Social enterprises in the health and social care sector saw massive growth in 2013, according to a new report from the Royal Bank of Scotland (RBS) SE100. It found that the sector grew by 121% last year, with a turnover of £852m – representing a significant investment opportunity.
Some 15.8% of the RBS SE100 Index, which lists, ranks and scores social ventures based on their growth and impact, focus on the health and social care sector. They cover a wide range of activities including running hospices, promoting healthy eating and providing training for people with learning difficulties.
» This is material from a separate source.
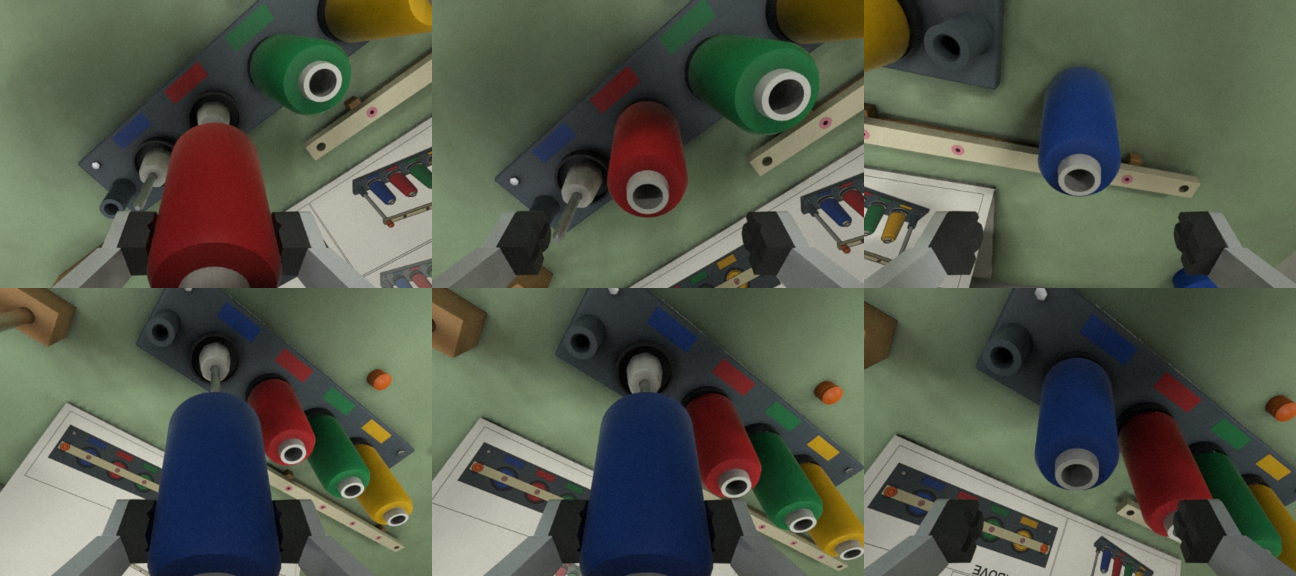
The growth in the sector has partly been driven by the public sector spin-out – created by an entrepreneurially-minded local authority or health service employees leaving to set up their own independent social enterprise, which then provide the same public services under contract.
Jonathon Lewis, CEO of Bromley Healthcare, one of the social enterprises featuring on the SE100, commented, “It’s an exciting time to be an NHS spin-out – markets are really opening up.”
He added that organisations like his can “re-find the spirit of the NHS without wading through the thick mud of bureaucracy, and look after the patients better and more holistically.” For instance, Lewis says that simply treating an elderly patient who lives on their own is not always enough; they may also need hot meals and other forms of care.
Seb Beloe, head of sustainability research at WHEB Listed Equities, previously picked out healthcare as a smart investment trend for the future. He noted that an ageing population in developed nations, along with a rising number of obese people, would see healthcare demand rise and therefore represent a massive proportion of spending.
Beloe wrote, “Companies helping to reduce costs either through keeping people healthy… or though more effective treatments and shorter stays in hospital will be well-placed to meet this expanding demand.”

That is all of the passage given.